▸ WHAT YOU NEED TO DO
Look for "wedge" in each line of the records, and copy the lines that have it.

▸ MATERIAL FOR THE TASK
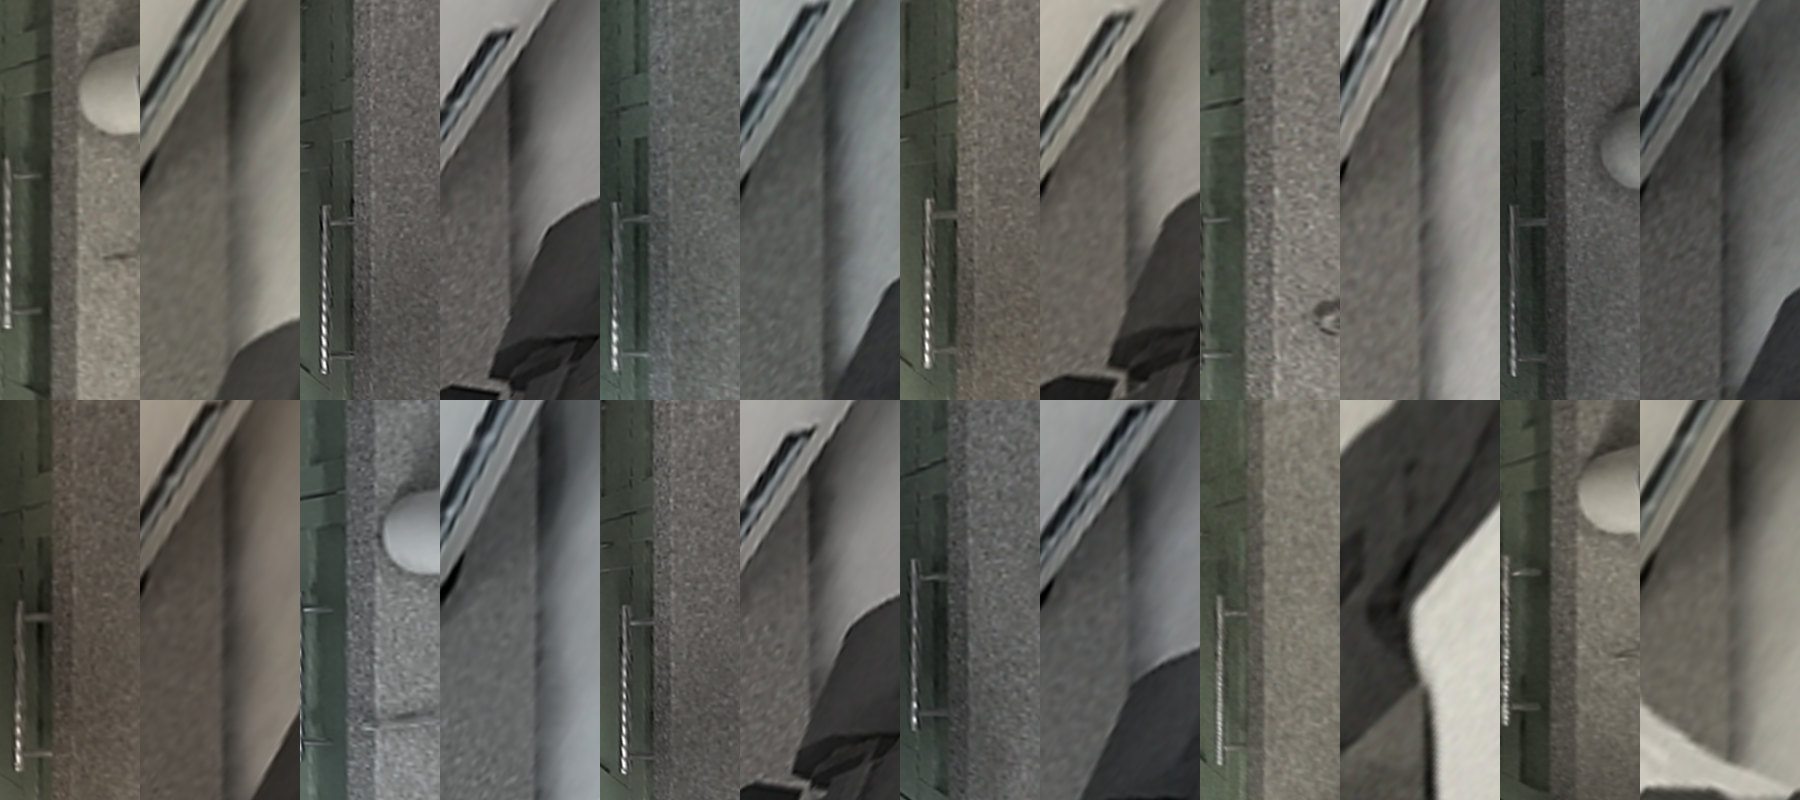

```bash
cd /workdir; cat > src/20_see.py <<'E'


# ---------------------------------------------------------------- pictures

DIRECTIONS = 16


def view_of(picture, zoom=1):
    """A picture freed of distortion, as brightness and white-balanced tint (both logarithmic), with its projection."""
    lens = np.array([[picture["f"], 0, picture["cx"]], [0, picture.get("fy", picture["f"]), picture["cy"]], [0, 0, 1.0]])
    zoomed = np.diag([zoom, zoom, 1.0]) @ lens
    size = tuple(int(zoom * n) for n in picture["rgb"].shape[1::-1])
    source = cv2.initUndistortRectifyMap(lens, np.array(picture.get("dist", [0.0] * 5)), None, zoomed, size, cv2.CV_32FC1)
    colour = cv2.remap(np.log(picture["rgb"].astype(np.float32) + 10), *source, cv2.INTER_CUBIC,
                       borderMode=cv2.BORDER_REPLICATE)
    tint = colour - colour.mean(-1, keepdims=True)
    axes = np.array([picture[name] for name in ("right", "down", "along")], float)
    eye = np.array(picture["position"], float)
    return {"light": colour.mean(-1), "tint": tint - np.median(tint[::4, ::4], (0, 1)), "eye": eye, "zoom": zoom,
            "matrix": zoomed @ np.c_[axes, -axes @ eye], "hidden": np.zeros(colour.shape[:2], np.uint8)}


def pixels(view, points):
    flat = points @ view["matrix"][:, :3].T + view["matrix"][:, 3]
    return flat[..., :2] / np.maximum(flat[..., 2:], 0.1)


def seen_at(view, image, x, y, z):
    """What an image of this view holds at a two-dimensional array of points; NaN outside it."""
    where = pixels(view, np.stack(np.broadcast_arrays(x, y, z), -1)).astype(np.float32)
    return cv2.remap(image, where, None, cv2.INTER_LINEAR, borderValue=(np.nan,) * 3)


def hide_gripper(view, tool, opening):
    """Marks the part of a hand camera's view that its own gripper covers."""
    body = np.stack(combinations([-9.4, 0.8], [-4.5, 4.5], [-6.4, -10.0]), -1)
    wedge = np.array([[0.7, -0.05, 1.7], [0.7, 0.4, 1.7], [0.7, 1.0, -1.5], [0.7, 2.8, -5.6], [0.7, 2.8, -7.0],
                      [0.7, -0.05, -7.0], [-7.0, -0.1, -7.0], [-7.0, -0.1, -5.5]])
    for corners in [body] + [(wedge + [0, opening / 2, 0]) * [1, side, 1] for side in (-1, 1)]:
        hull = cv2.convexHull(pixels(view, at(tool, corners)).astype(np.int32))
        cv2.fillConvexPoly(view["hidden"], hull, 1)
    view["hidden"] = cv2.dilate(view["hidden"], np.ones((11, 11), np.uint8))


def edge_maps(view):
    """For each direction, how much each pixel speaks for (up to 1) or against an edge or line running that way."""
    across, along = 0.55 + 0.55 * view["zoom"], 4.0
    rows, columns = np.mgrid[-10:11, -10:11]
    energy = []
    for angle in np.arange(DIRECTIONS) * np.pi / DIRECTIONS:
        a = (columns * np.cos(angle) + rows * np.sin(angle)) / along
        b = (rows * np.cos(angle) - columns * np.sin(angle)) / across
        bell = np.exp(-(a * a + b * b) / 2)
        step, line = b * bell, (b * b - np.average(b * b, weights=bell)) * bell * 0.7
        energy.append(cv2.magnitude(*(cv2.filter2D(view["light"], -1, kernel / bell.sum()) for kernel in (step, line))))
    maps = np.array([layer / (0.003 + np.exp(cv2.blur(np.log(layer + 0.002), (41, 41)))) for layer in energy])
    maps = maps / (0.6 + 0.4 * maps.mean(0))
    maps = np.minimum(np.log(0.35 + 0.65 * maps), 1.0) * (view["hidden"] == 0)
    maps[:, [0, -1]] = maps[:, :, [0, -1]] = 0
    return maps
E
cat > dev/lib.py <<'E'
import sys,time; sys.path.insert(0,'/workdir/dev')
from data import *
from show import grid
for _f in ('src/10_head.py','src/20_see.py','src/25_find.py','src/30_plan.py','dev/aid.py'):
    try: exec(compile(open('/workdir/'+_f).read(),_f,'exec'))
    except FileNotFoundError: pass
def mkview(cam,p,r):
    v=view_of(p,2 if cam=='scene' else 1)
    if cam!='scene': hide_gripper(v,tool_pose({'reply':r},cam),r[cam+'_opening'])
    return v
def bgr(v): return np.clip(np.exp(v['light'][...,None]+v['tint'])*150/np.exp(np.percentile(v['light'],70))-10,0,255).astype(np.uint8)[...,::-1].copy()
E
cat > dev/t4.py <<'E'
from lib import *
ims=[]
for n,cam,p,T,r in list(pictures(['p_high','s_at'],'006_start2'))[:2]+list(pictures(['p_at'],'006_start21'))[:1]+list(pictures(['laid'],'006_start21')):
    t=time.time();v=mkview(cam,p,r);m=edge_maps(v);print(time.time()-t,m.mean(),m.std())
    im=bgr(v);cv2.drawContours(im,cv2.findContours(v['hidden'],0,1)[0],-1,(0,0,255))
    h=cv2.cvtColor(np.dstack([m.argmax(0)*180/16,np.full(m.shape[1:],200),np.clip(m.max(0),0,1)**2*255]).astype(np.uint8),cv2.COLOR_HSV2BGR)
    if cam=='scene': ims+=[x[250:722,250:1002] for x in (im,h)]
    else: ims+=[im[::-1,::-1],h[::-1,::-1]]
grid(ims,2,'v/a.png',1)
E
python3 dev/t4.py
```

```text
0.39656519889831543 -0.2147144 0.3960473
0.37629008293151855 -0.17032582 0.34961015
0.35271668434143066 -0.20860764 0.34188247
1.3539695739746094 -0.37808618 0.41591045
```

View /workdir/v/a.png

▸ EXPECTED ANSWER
    wedge = np.array([[0.7, -0.05, 1.7], [0.7, 0.4, 1.7], [0.7, 1.0, -1.5], [0.7, 2.8, -5.6], [0.7, 2.8, -7.0],
    for corners in [body] + [(wedge + [0, opening / 2, 0]) * [1, side, 1] for side in (-1, 1)]:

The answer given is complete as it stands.